EMRS System at Ayder
Ayder Referral Hospital, where the Health Sciences College is based has recently implemented an electronic medical records system, using the SmartCare system, which is also being used in Zambia. It has been implemented throughout the hospital, with over 100 medical staff having access to use the system. There is some more info regarding the SmartCare system on their website, although it’s a little unclear to me whether this system is open source or not, or how any new modules can be developed (maybe only the original developers can create new modules?).
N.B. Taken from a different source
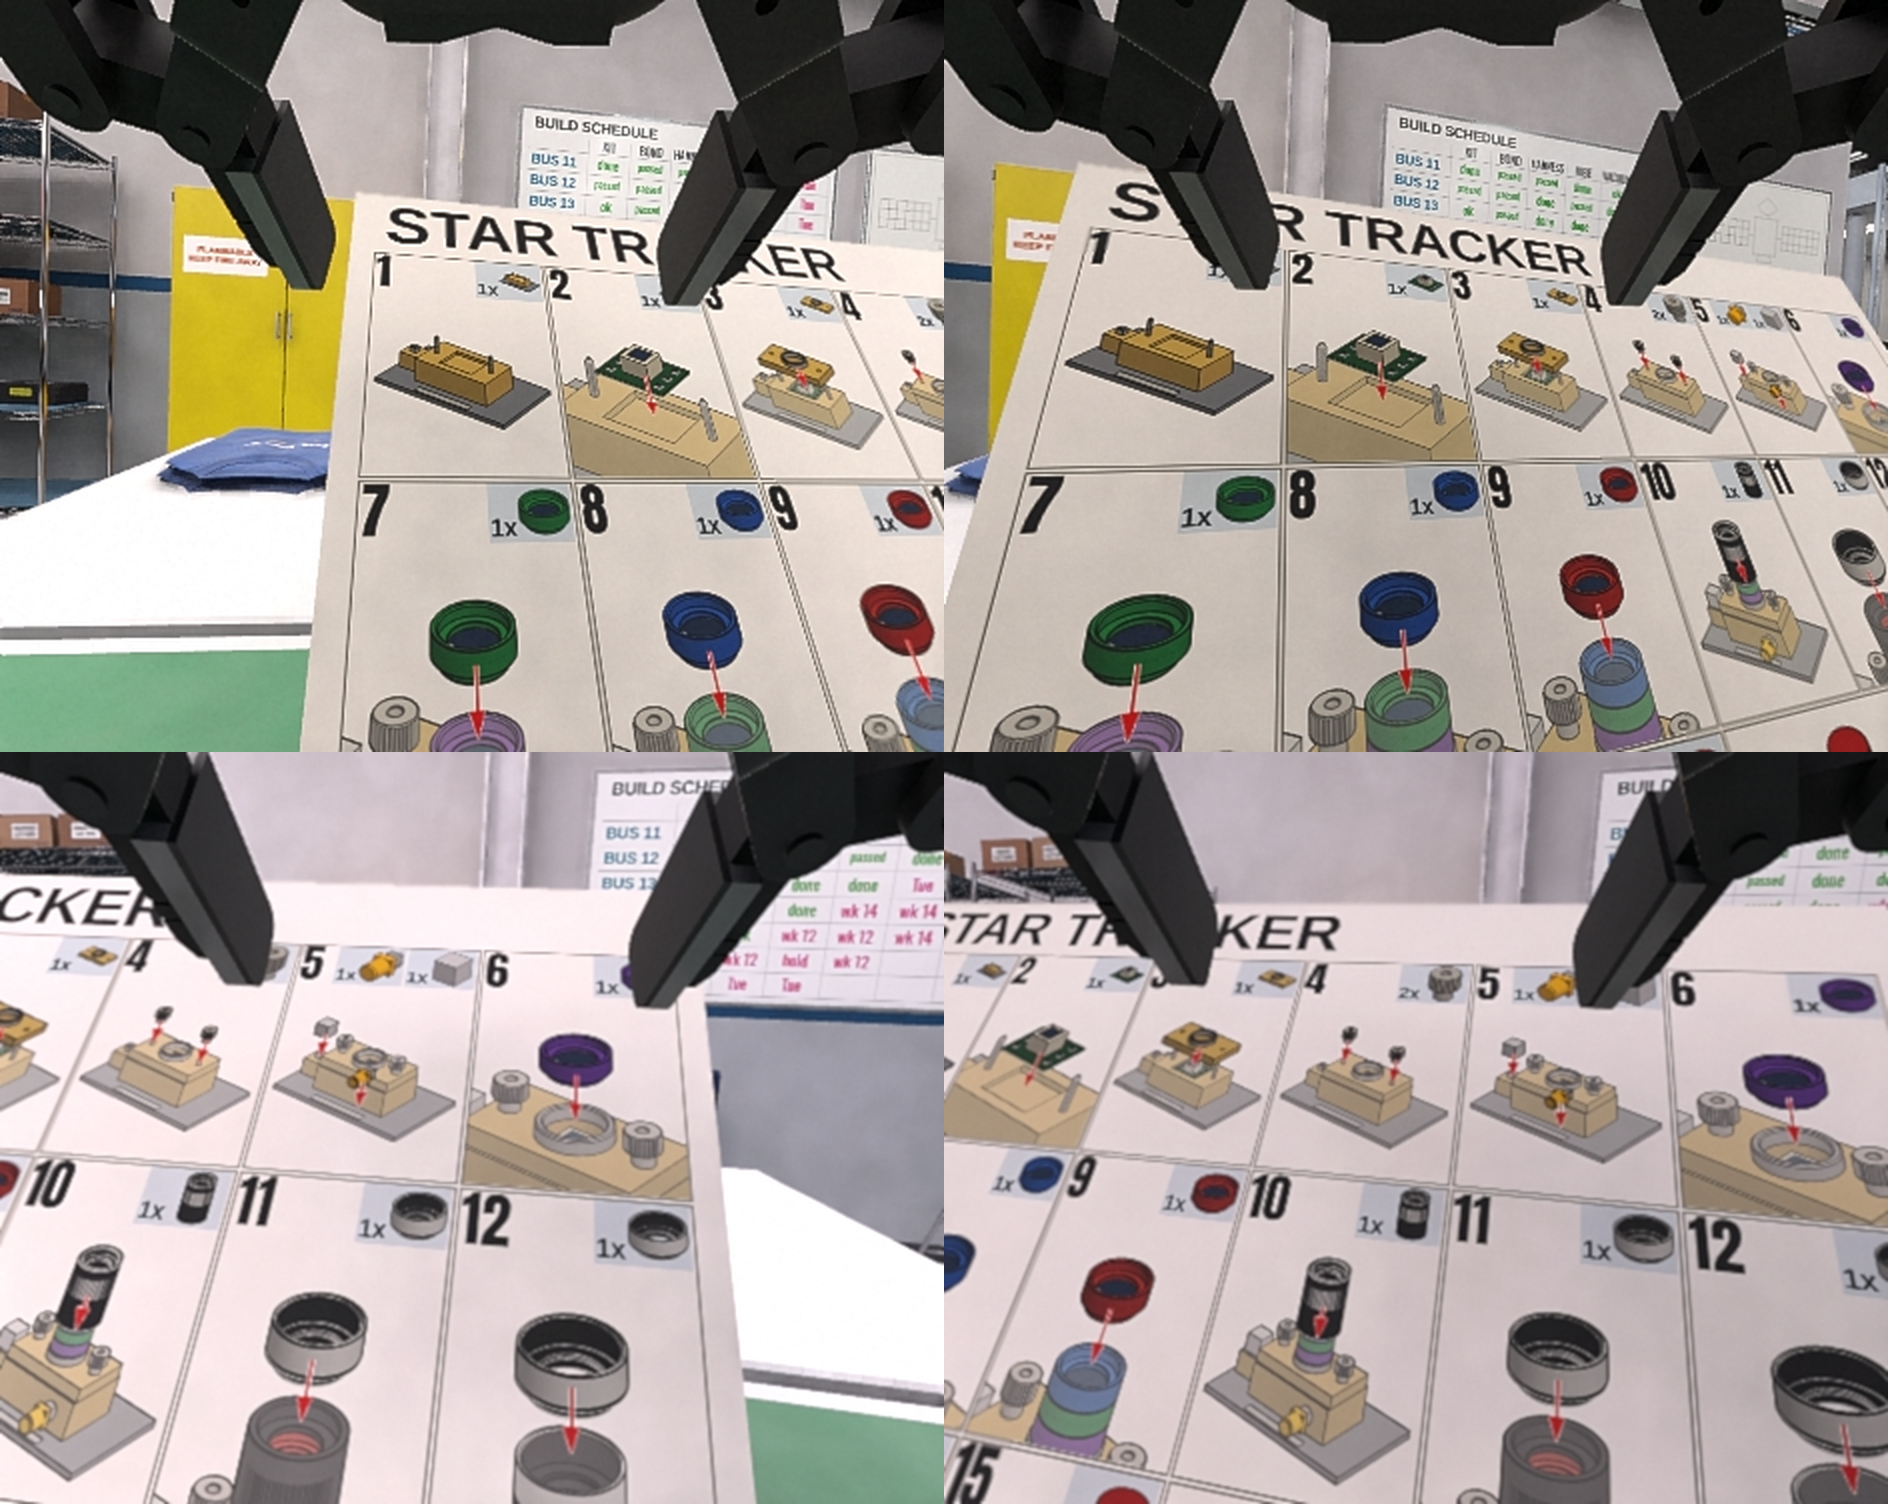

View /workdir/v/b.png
If anyone has more info on this, then please let me know and I can update this posting.

HEW Training
We visited the Nurse and HEW training college in Mekelle and met with the College Dean, and in Addis we met with Tedla from AMREF, who has been working with the HEAT programme for the last few years. Both these meetings have given us a lot more insight into how the HEAT upgrade programme for HEWs is now working, since it has recently changed from a blended/distance based course to centre-based. A couple of the HEWs who were working with us have now joined the college in Mekelle, where they’ll be for the next year for their HEAT training. So we’re interested to see if we can run a short talk to the rest of the classmates about the case management tools they were using.

In all the visit went very well, we’re really pleased with the progress being made and how much everyone seems to like the HEAT on mobile application.